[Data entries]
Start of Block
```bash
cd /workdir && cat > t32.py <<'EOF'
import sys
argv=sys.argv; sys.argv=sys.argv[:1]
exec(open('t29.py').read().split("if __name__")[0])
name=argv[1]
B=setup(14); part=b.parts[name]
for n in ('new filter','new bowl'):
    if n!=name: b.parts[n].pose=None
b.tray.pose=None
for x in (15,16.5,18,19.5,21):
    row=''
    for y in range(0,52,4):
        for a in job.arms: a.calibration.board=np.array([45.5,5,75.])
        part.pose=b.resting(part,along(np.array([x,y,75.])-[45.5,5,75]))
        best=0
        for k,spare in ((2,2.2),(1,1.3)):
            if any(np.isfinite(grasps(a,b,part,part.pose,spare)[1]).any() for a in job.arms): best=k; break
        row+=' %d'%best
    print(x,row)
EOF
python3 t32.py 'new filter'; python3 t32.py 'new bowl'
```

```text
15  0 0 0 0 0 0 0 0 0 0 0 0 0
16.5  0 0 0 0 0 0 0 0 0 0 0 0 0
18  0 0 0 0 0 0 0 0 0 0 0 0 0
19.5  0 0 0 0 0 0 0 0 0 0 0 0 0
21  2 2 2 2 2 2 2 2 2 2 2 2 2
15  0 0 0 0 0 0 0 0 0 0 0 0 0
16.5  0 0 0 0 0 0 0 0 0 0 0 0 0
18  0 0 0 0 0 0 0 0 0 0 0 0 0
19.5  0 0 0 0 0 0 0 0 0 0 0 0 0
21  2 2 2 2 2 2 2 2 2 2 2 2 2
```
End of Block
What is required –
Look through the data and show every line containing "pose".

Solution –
    if n!=name: b.parts[n].pose=None
b.tray.pose=None
        part.pose=b.resting(part,along(np.array([x,y,75.])-[45.5,5,75]))
            if any(np.isfinite(grasps(a,b,part,part.pose,spare)[1]).any() for a in job.arms): best=k; break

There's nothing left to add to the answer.